The Ides of May
The Ides of May
“Beware the Ides of March,” the Soothsayer famously warned Julius Caesar. Caesar ignored this advice and paid with his life. But today is the Ides of May — May 15 to those of us who no longer use the early Roman calendar — a day which also happens to be the deadline for people with Medicare coverage to enroll in the Medicare Part D outpatient prescription drug program. Unless the Bush administration takes action, a soothsayer’s warning will be appropriate for this Ides of May as well.
Millions of Medicare beneficiaries must sign up for the Part D program by midnight tonight or face significant, lifelong premium penalties should they decide at a later date they would like to purchase prescription drug coverage. As of late April, however, only 8.1 million people had chosen to enroll in a stand-alone prescription drug plan, while another 950,000 had newly joined Medicare Advantage plans that include prescription drug coverage — and the figures from last week showed only modest change.
It’s obvious why so few individuals have managed to meet the deadline. The new prescription drug program has been beset by implementation problems. Low-income people who previously had Medicaid coverage for prescription drugs are paying more for skimpier coverage and often getting lost in the system, while other Medicare beneficiaries are bewildered by the range of drug plans, cost-sharing options and drug formularies.
The Medicare Modernization Act (MMA) that established the prescription drug benefit requires the Medicare program to charge a penalty of one percent per month for people who do not enroll in the Part D program when they are first eligible for benefits. In addition to facing premium penalties, people who do not enroll in Part D by midnight on May 15 will not be able to enroll in coverage until November 15, during the next annual enrollment period. That means their coverage will not take effect until January 2007 — even as they incur a seven percent (for the seven months until January) premium penalty that they will pay each and every month.

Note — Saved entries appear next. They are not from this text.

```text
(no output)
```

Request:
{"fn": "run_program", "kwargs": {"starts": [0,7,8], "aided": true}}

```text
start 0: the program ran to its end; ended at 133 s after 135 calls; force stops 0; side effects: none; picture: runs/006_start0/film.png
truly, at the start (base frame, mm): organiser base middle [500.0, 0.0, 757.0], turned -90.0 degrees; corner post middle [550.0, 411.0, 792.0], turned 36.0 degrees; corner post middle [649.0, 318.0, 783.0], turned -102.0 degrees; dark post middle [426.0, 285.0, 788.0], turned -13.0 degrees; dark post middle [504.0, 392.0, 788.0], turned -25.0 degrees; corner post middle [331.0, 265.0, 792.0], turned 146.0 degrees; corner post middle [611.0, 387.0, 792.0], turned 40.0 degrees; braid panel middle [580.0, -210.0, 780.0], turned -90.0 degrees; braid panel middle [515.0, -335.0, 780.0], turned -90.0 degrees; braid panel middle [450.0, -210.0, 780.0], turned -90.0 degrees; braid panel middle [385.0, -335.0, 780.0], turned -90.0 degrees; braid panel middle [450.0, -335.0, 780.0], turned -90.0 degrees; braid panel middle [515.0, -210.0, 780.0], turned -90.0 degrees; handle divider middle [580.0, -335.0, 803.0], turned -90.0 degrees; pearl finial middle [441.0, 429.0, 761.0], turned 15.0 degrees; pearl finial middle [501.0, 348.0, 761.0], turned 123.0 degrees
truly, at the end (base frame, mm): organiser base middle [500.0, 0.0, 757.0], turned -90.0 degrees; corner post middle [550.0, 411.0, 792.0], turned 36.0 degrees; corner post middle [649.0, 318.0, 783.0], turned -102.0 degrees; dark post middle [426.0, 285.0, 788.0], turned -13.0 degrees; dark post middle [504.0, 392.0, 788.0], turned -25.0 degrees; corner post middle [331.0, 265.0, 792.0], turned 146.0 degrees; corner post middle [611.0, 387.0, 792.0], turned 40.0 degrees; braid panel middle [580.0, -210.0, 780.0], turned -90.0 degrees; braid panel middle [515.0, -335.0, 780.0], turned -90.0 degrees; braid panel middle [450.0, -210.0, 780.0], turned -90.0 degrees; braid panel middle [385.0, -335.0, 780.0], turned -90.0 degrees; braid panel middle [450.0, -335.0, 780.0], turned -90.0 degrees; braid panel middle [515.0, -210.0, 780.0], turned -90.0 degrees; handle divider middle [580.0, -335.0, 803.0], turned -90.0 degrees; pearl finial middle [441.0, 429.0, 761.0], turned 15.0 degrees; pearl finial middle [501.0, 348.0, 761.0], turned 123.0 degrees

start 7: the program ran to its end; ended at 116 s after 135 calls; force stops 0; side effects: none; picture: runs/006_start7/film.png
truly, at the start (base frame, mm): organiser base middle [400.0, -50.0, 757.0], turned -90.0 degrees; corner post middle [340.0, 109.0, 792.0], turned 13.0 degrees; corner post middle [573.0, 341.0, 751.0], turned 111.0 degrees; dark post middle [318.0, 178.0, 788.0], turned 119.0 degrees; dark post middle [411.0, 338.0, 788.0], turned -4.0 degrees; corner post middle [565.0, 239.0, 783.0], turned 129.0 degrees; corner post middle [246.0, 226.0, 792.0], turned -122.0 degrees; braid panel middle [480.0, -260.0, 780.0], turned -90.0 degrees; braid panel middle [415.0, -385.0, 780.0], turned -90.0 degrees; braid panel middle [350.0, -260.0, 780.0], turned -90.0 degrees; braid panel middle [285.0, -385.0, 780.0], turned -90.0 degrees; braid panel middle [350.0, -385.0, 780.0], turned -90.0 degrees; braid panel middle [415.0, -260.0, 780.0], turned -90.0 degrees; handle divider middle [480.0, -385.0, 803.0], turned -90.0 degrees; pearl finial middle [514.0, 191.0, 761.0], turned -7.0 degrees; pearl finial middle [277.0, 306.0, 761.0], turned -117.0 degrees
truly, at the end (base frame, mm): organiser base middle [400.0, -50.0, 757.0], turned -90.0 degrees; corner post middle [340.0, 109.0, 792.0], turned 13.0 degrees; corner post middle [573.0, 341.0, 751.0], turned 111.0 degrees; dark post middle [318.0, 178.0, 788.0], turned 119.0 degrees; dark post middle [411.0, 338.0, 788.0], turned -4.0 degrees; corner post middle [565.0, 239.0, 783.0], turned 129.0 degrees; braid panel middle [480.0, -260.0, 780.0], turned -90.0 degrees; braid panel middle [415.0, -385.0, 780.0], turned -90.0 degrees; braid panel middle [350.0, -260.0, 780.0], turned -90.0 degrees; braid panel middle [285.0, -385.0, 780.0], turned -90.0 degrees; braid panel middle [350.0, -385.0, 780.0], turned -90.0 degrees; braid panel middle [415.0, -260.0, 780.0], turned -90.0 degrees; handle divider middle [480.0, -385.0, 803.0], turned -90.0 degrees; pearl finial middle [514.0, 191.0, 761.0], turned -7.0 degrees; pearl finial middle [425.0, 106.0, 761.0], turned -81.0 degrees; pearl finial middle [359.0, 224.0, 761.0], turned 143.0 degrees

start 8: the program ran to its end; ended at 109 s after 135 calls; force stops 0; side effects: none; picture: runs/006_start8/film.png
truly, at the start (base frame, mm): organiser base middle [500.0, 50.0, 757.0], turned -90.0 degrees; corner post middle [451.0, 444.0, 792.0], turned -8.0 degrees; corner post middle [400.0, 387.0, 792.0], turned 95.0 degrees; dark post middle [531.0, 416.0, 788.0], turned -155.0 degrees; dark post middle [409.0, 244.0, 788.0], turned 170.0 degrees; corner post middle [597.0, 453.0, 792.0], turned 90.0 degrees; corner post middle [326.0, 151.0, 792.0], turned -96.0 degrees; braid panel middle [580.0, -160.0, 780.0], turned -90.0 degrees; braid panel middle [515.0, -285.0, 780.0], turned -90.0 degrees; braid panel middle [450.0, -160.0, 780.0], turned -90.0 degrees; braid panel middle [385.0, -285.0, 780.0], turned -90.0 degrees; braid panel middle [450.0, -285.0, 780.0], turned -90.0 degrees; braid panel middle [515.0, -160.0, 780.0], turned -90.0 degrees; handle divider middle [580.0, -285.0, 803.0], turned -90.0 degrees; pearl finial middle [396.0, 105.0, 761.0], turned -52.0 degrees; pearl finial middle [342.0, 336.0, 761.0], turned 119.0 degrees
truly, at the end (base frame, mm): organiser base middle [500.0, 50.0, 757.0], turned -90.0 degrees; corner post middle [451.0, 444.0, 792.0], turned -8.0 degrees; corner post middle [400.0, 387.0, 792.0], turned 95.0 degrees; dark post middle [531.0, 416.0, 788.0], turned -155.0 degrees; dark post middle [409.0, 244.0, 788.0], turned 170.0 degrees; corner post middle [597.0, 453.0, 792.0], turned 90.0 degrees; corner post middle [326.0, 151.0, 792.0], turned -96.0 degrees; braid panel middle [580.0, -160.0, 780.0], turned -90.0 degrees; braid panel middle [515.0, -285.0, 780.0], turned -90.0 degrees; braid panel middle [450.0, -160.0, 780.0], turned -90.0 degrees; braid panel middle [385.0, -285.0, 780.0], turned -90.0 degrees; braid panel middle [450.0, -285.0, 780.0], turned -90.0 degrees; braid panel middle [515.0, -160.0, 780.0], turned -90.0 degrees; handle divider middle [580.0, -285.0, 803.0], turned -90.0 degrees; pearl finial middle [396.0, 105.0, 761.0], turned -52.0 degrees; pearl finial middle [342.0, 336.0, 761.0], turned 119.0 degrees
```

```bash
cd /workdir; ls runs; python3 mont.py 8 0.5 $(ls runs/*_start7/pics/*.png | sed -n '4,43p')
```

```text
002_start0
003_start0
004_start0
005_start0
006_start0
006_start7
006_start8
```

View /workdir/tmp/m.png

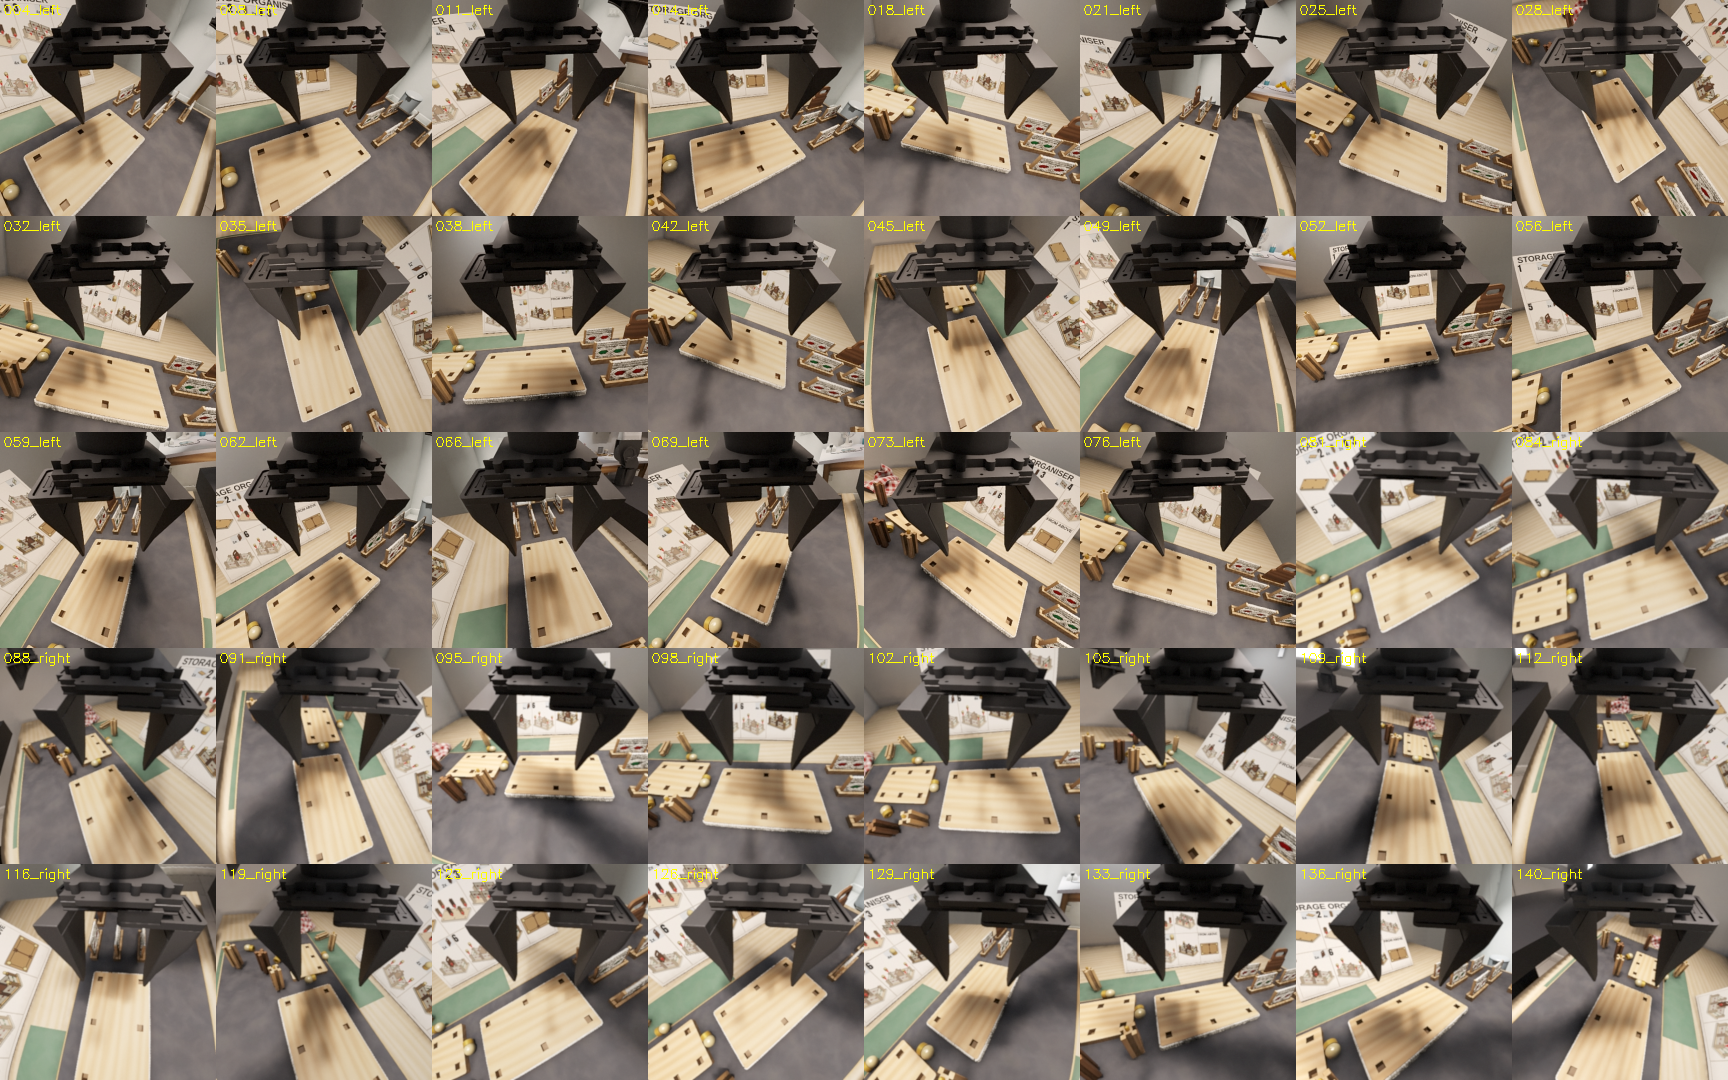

The MMA, however, allows the Medicare program to exempt certain groups from this enrollment deadline by establishing “special enrollment periods.” The administration has already used this authority to extend the enrollment date for people who qualify for “extra help” with their Part D premiums and co-payments. The administration has also waived the premium penalty for these individuals.
This is an important first step. But the administration can do more. Using the same exceptions authority they could extend the deadline through the first year (or even first several years) of the program and enable people to enroll after May 16 without waiting until January to receive prescription drug benefits.
Members of Congress on both sides of the aisle are also eyeing legislative approaches that would extend the deadline, waive the penalty, or both. Legislation would take this question out of the Bush administration’s hands, and ensure that people with Medicare can make a deliberate, careful and individually appropriate decision about their drug coverage. As Congress examines strategies for easing Part D enrollment issues, legislators should also consider lifting or eliminating the asset test for the Low-Income Subsidy program — the “extra help” that low-income people with Medicare coverage can receive for their premiums and co-payments.
Currently, people with incomes below 135 percent of poverty and assets below $7,500 for an individual and $12,000 for a couple can receive Part D coverage without paying a premium or deductible and with significantly reduced co-payments. Those with incomes between 135 and 150 percent of poverty and assets no higher than $11,500 for an individual and $23,000 for a couple can enroll in a partial subsidy that provides somewhat less generous help with these costs.
Many people who apply for the Low-Income Subsidy, however, do not qualify for this extra help. According to the Social Security Administration, less than half – 43 percent – of people who apply for this assistance actually receive help with their Part D premiums and copayments. Many of those who are turned down have assets that exceed these modest limits – cash assets that supplement their monthly income and help them pay for care that Medicare does not cover, or life insurance policies or other financial instruments that provide peace of mind for their families.
Several states, including Alabama and Arizona, have eliminated asset tests within the Medicare Savings Programs, which are Medicaid-administered programs that help with Medicare premiums and co-payments. This approach simplifies the application process for people who are eligible for premium and co-payment assistance, reduces administrative costs for state eligibility offices and extends the benefit to additional low-income people. Congress could choose to follow the same path for the Part D Low-Income Subsidy.
It shouldn’t take a soothsayer to look at the enrollment numbers and implementation problems of the Medicare Part D program and figure out that these fixes — extending the May 15 deadline, waiving premium penalties and dropping the assets test — should be made as soon as possible.
Karen Davenport is Director of Health Policy at the Center for American Progress.